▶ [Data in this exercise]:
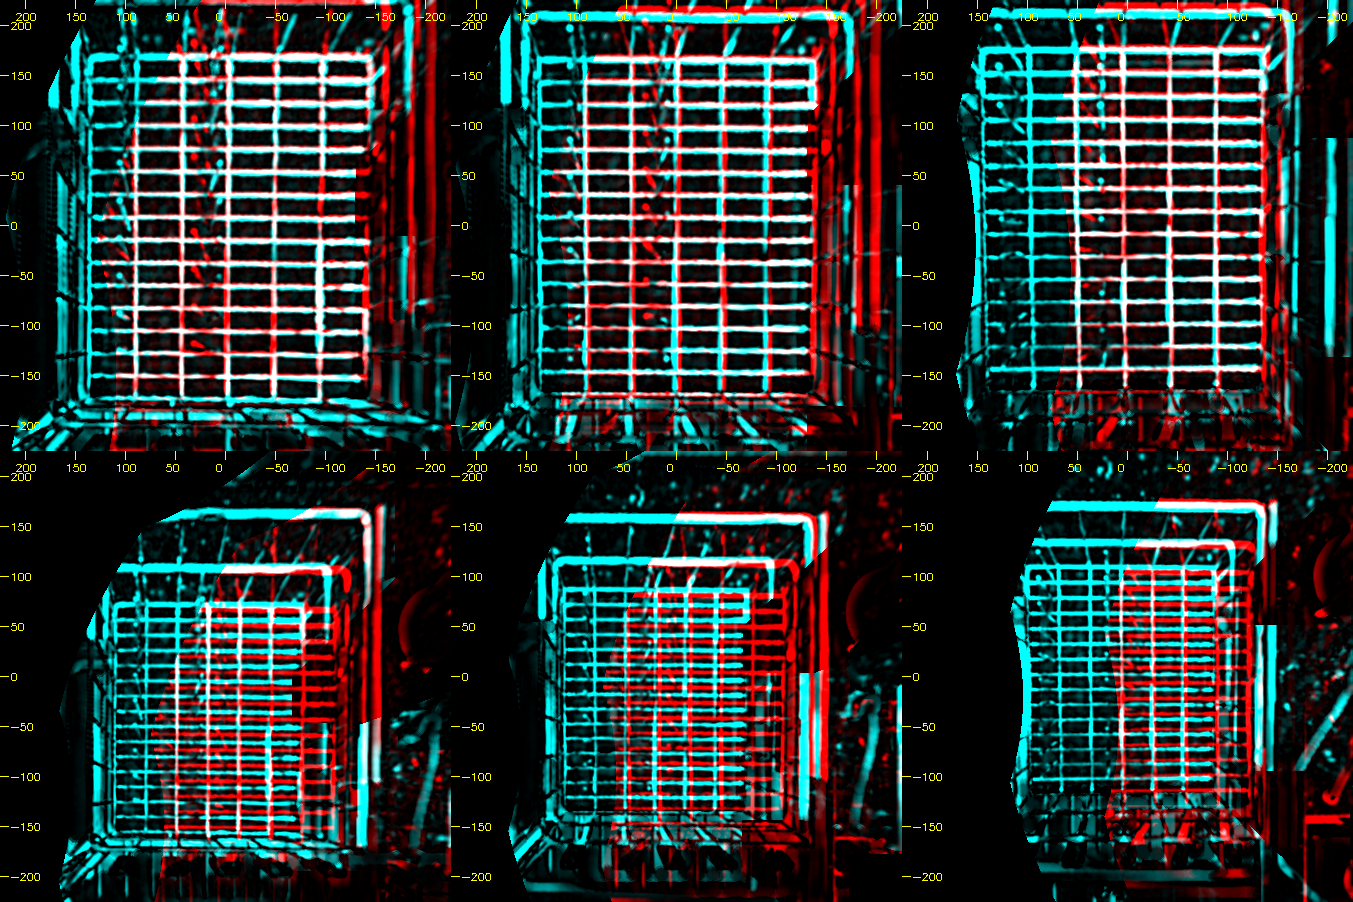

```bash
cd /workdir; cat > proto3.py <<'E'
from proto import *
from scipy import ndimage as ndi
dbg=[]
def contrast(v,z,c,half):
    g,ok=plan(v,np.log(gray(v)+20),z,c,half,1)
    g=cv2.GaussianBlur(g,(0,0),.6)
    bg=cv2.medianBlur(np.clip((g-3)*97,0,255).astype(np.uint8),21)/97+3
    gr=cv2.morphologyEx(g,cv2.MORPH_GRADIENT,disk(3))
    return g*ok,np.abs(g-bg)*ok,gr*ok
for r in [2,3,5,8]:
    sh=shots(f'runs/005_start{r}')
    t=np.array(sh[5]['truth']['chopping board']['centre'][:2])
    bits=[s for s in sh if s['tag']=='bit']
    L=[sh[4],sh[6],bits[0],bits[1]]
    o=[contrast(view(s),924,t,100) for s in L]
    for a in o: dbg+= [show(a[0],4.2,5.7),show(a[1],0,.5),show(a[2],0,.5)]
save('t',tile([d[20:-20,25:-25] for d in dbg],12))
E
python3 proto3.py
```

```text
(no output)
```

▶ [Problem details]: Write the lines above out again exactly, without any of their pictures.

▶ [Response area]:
```bash
cd /workdir; cat > proto3.py <<'E'
from proto import *
from scipy import ndimage as ndi
dbg=[]
def contrast(v,z,c,half):
    g,ok=plan(v,np.log(gray(v)+20),z,c,half,1)
    g=cv2.GaussianBlur(g,(0,0),.6)
    bg=cv2.medianBlur(np.clip((g-3)*97,0,255).astype(np.uint8),21)/97+3
    gr=cv2.morphologyEx(g,cv2.MORPH_GRADIENT,disk(3))
    return g*ok,np.abs(g-bg)*ok,gr*ok
for r in [2,3,5,8]:
    sh=shots(f'runs/005_start{r}')
    t=np.array(sh[5]['truth']['chopping board']['centre'][:2])
    bits=[s for s in sh if s['tag']=='bit']
    L=[sh[4],sh[6],bits[0],bits[1]]
    o=[contrast(view(s),924,t,100) for s in L]
    for a in o: dbg+= [show(a[0],4.2,5.7),show(a[1],0,.5),show(a[2],0,.5)]
save('t',tile([d[20:-20,25:-25] for d in dbg],12))
E
python3 proto3.py
```

```text
(no output)
```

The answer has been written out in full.